Career highlights and awards
- 4× All-Star (1978, 1979, 1982, 1983); 2× World Series champion (1977, 1978); AL Cy Young Award (1978); 5× Gold Glove Award (1982–1986); Roberto Clemente Award (1984); 2× AL wins leader (1978, 1985); 2× AL ERA leader (1978, 1979); New York Yankees No. 49 retired; Monument Park honoree;

= Ron Guidry =

American baseball player and coach (born 1950)

Ronald Ames Guidry (/ˈɡɪdri/; born August 28, 1950), nicknamed "Louisiana Lightning" and "Gator", is an American former professional baseball pitcher who played 14 seasons in Major League Baseball (MLB) for the New York Yankees. Guidry was also the pitching coach of the Yankees from 2006 to 2007.

Guidry's major league career began in 1975. He was a member of World Series-winning Yankees teams in 1977 and 1978, both over the Los Angeles Dodgers. He won the American League Cy Young Award in 1978, winning 25 games and losing only 3. He also won five Gold Glove Awards and appeared in four All-Star games. Guidry served as captain of the Yankees beginning in 1986; he retired from baseball in 1989. In 2003, the Yankees retired Guidry's uniform number (49) and dedicated a plaque to him in Monument Park.

==Early life==
Guidry was born on August 28, 1950, in Lafayette, Louisiana, to Roland and Mary Grace Guidry. Guidry is of Cajun heritage.

==College career==
Guidry attended and pitched for the University of Southwestern Louisiana. He was a combined 12-5 with a 2.03 earned run average (ERA) and 137 strikeouts as a two-year letterman with the Ragin' Cajuns baseball team in 1969 and 1970.

==Professional career==
===Draft and minor leagues===
The New York Yankees of Major League Baseball (MLB) selected Guidry in the third round, with the 67th overall pick, in the 1971 MLB draft.

===New York Yankees (1975–1988)===
After four seasons in the minor leagues with the Cardinals in Johnson City, Tennessee, Guidry pitched briefly in the Major Leagues in the 1975 and 1976 seasons. He was nearly sent to the Baltimore Orioles as part of a trade deadline blockbuster on June 15, 1976, but the Yankees did not want to give up any more left-handed pitchers beyond the three (Scott McGregor, Tippy Martinez and Rudy May) that they had already included in the deal. The following year he was to have been dealt to Toronto for Bill Singer in a transaction that was approved by the Yankees but was vetoed by Blue Jays president Peter Bavasi.
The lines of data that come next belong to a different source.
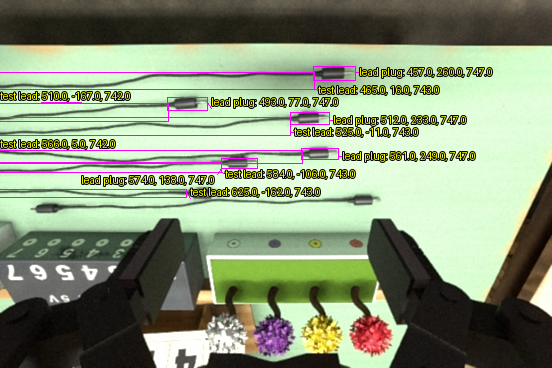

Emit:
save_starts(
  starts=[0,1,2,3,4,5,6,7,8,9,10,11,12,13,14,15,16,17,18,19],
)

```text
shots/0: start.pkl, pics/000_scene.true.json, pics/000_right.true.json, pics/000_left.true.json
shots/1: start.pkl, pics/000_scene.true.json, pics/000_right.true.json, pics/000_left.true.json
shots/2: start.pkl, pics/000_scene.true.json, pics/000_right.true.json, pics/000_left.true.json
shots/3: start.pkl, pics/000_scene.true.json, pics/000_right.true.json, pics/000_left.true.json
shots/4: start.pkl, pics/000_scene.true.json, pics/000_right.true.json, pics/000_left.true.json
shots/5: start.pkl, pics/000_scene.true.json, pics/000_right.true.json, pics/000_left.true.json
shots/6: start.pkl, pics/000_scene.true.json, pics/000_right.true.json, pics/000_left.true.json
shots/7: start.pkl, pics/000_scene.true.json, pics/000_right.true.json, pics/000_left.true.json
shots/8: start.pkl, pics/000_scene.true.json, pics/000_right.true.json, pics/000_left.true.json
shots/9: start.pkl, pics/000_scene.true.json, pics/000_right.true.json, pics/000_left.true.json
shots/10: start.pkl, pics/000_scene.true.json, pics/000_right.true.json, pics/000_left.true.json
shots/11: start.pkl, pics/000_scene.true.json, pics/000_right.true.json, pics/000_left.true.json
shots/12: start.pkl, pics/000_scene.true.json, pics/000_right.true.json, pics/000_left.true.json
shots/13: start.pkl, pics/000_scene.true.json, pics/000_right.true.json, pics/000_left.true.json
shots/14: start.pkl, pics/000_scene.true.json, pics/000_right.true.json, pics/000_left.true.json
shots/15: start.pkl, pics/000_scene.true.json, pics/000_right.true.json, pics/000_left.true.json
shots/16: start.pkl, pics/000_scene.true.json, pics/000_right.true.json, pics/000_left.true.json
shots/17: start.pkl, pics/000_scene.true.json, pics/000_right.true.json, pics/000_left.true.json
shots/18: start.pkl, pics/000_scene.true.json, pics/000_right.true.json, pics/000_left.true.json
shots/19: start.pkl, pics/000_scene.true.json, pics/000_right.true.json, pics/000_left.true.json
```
In 1977, Guidry began the season as a relief pitcher but was moved into the Yankees' starting rotation. On April 30, he was called on to make an emergency start in replace of Mike Torrez, recently acquired in a trade from the Athletics, who had not joined the team in time for what was supposed to be his first start. In the longest outing Guidry could remember since his Eastern League days of 1974, he helped the Yankees beat the Seattle Mariners 3–0. Guidry finished the season with a 16–7 record. His emergence as a starter after his previous seasons in the bullpen made him one of the Yankees' biggest surprises in 1977. He helped lead the Yankees to a World Series championship.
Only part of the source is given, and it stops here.